Personal information
- Date of birth: 25 July 1986 (age 39)
- Height: 1.76 m (5 ft 9 in)
- Position: Forward

Team information
- Current team: VIFK

Senior career*
- Years: Team / Apps / (Gls)
- 2005–2008: Harbour View
- 2008–2011: Portmore United /  / (20)
- 2011: → VPS (loan) / 11 / (4)
- 2012: VPS / 28 / (15)
- 2012–2013: Silkeborg / 1 / (0)
- 2013–2023: VPS / 205 / (46)
- 2024–: VIFK / 8 / (2)

International career
- Jamaica U17
- Jamaica U20

= Steven Morrissey (footballer) =

Jamaican footballer (born 1986)

Steven Morrissey (born 25 July 1986) is a Jamaican footballer who plays as a forward for Vasa IFK in Ykkönen.

==Career==
In the 2012 season, while at VPS, Morrissey finished third in the top scorers chart in Veikkausliiga behind Irakli Sirbiladze of Inter Turku and Aleksei Kangaskolkka of IFK Mariehamn.
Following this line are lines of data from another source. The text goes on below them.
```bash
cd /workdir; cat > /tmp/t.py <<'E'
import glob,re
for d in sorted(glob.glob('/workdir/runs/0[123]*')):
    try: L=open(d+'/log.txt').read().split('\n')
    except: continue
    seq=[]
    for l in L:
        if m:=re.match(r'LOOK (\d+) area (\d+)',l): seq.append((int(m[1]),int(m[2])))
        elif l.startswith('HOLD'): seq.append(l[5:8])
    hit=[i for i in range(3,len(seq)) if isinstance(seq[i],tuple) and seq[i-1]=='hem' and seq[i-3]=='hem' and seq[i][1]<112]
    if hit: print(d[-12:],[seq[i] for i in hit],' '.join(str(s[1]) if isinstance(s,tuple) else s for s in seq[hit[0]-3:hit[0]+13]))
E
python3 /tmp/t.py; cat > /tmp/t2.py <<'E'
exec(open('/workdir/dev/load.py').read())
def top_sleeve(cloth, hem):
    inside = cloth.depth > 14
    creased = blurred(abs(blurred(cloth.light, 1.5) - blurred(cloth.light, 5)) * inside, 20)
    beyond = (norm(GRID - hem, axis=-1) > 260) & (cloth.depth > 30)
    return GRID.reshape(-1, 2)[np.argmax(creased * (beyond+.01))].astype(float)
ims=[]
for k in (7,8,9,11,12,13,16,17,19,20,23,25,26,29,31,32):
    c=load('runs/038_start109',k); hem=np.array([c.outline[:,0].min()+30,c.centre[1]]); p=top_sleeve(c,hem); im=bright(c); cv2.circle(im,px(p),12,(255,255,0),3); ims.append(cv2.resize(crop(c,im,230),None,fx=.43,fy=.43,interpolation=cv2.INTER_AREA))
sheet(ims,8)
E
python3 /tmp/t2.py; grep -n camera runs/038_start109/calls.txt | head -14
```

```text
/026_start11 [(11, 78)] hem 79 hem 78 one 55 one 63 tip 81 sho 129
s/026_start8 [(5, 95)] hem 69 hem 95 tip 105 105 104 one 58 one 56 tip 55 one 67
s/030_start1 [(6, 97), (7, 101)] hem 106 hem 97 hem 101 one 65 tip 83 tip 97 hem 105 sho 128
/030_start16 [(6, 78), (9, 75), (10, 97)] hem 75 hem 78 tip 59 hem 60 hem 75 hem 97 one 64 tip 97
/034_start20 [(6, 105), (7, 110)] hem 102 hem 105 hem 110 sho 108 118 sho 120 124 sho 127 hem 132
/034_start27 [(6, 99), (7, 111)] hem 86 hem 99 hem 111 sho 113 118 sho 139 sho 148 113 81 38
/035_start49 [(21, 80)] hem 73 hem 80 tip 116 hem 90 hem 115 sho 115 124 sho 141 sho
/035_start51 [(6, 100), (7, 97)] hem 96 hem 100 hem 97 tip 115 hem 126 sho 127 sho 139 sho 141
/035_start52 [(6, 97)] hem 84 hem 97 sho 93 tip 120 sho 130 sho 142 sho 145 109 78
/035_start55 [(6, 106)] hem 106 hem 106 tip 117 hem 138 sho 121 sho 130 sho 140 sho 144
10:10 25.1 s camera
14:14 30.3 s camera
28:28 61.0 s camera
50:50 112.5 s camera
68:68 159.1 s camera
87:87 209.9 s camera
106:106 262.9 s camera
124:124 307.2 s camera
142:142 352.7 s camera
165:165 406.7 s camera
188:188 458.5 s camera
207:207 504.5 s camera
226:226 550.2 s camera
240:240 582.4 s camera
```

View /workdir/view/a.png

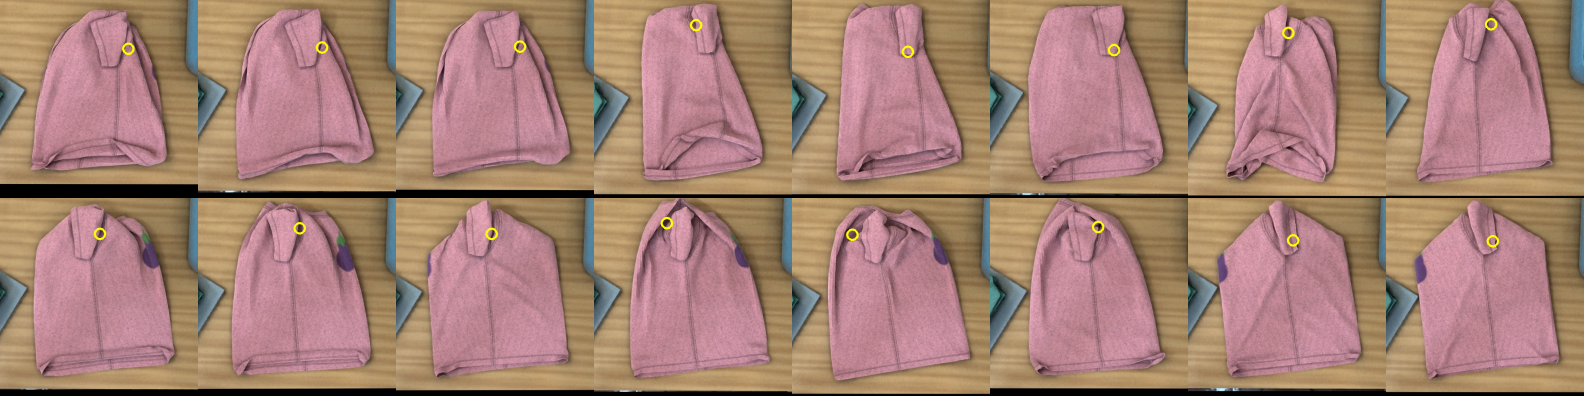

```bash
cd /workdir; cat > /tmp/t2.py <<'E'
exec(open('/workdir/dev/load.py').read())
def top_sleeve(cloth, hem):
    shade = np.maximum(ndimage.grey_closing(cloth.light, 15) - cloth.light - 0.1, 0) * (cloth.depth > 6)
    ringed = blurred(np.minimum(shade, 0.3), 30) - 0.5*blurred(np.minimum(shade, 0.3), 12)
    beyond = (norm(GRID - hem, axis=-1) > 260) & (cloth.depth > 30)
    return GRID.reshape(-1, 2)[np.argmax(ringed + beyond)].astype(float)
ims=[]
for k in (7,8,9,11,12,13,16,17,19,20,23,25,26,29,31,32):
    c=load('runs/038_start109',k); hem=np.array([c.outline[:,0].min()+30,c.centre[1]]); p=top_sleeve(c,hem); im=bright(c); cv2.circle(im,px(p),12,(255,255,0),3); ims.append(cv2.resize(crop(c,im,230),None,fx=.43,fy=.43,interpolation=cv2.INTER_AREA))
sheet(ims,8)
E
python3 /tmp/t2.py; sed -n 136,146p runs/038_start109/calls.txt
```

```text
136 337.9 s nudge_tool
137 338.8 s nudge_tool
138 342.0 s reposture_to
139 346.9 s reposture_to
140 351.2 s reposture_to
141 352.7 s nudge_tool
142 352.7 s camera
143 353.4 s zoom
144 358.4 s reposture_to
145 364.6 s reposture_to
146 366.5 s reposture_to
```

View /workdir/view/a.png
He finished the season with 15 goals in 28 appearances. He scored a hat-trick against KuPS in May 2012.

In January 2013, Morrissey joined Danish Superliga club Silkeborg IF on a contract until the end of the year.

In December 2022 Morrissey agreed a one-year contract extension with VPS as part of which he also became coach in the club's academy. He left VPS at the end of the 2023 season and retired from professional football, along with former VPS teammate Sebastian Strandvall. He spent 13 seasons with the club. However, Morrissey signed with fellow Vaasa-based club VIFK for the 2024 season, competing in the third-tier Ykkönen.